5. The charging gun unplugging control system as described in claim 4, characterized in that, The switch quantity detection circuit includes: The pull-up resistor is connected at both ends to the first conductive element and the DC reference power supply VCC of the charging gun, respectively. The first conductive element is provided with a switch output pin for connecting the robot, and the second conductive element is grounded.
6. The charging gun unplugging control system as described in claim 4, characterized in that, The first conductive element and the magnetic attraction element are integrally formed.
7. An automatic charging system, characterized in that, include: Charging stations; A charging gun, including a gun-pulling control system for the charging gun as described in any one of claims 1 to 6; A charging robot, the end of which is equipped with an end-effector adapted to the charging gun and the unlocking trigger device; The charging robot, the charging gun, and the charging pile are communicatively connected, and the end effector is configured to perform the gun-pulling action only after receiving the position confirmation signal.
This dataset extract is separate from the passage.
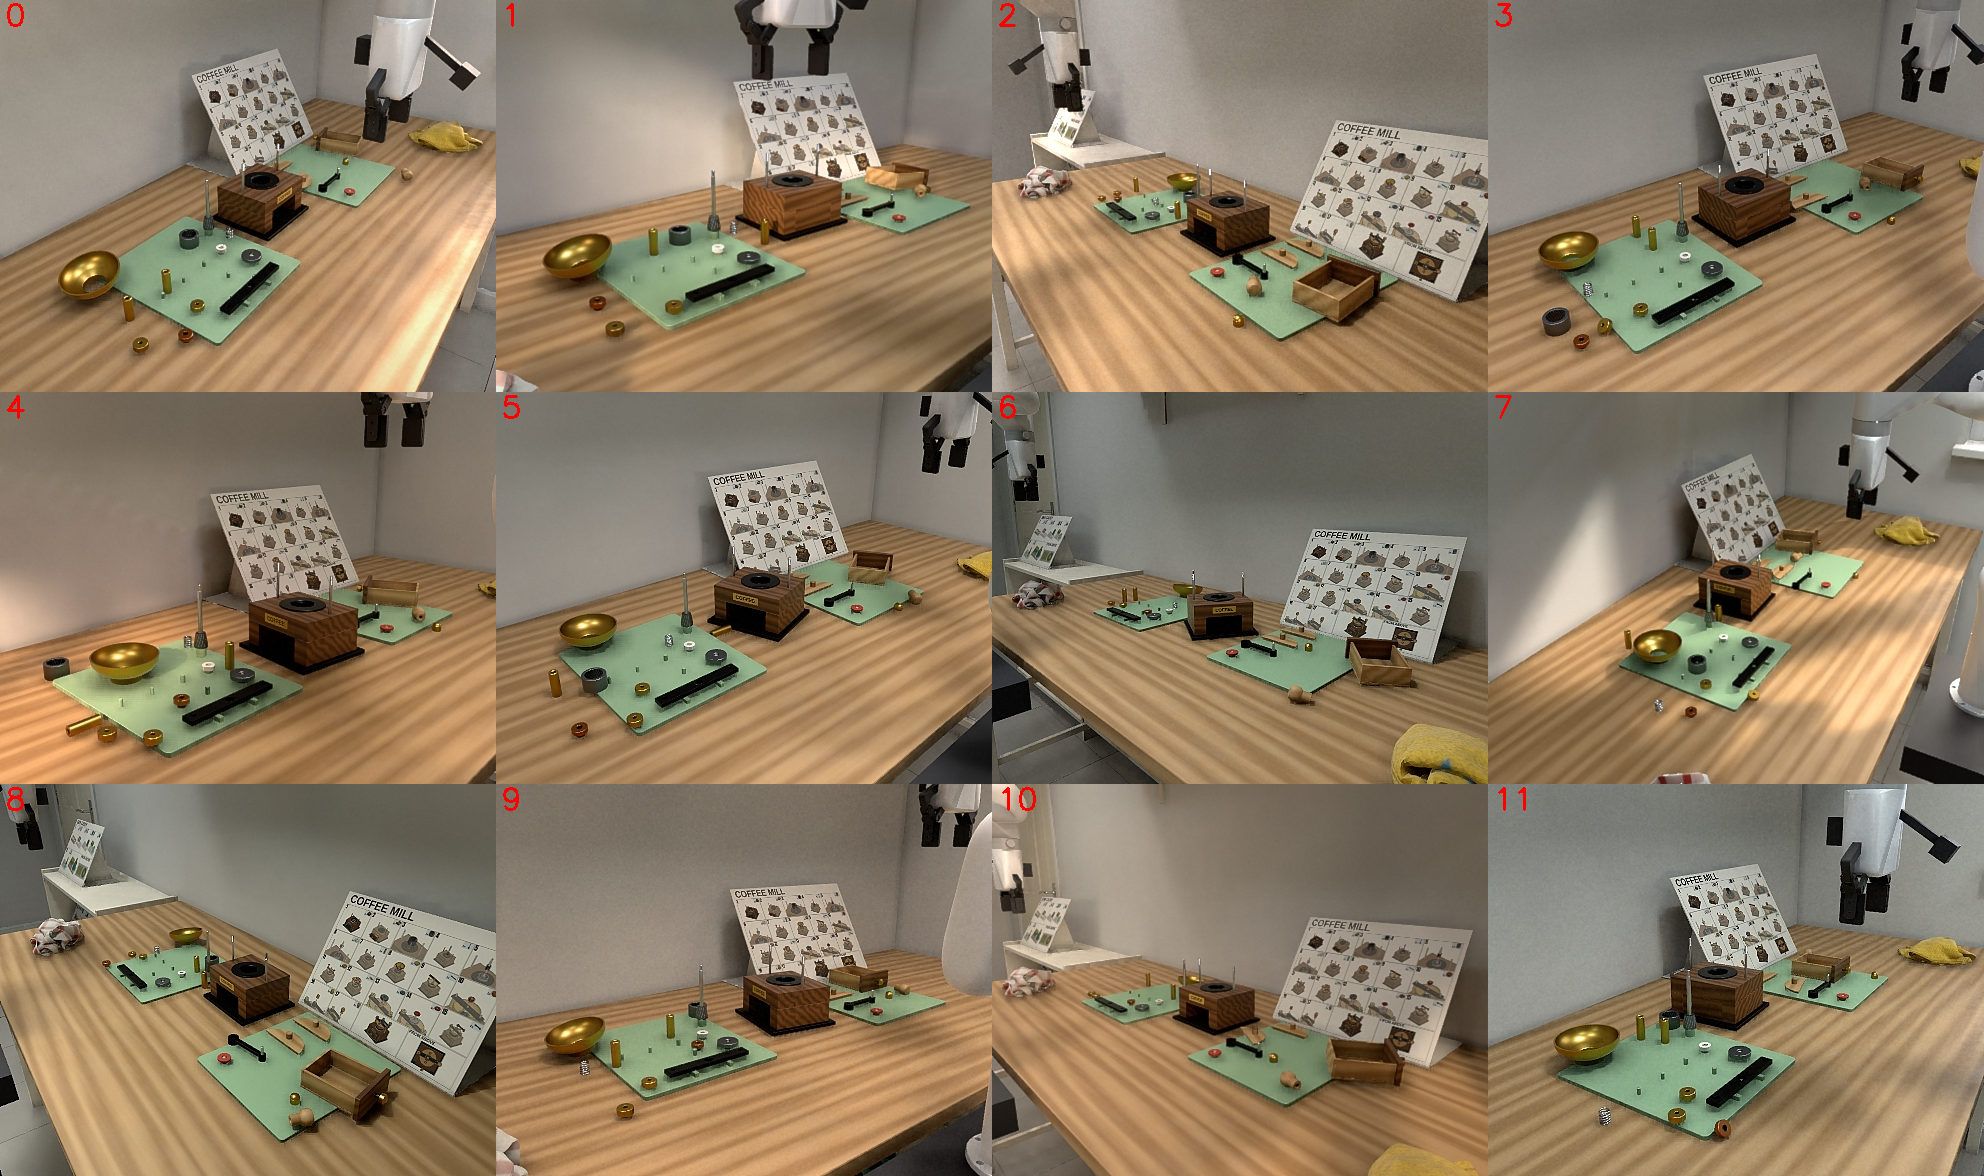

8. The automatic charging system as described in claim 7, characterized in that, The charging gun is provided with a positioning hole, the end effector is provided with a positioning pin that cooperates with the positioning hole, and the end effector is provided with a pressing part that cooperates with the unlocking trigger device, which is used to trigger the unlocking trigger device on the charging gun after the positioning pin is engaged with the positioning hole.
9. A method for controlling the removal of a charging gun, characterized in that, include: Get the draw command; Control the robot to dock with the charging gun and trigger the unlocking trigger device on the charging gun; In response to the start signal output by the unlocking trigger device, the unlocking mechanism inside the charging gun is activated to drive the locking lever from the locked position to the unlocked position; Detect the confirmation signal indicating that the unlocking mechanism has completed its operation; In response to the bit confirmation signal, the robot is controlled to perform a gun-drawing operation.
10. The charging gun unplugging control method as described in claim 9, characterized in that, The detection of the confirmation signal indicating that the unlocking mechanism has completed its operation includes: The status change of the status feedback device linked to the unlocking mechanism is detected to indirectly confirm that the locking member has moved to the unlock position.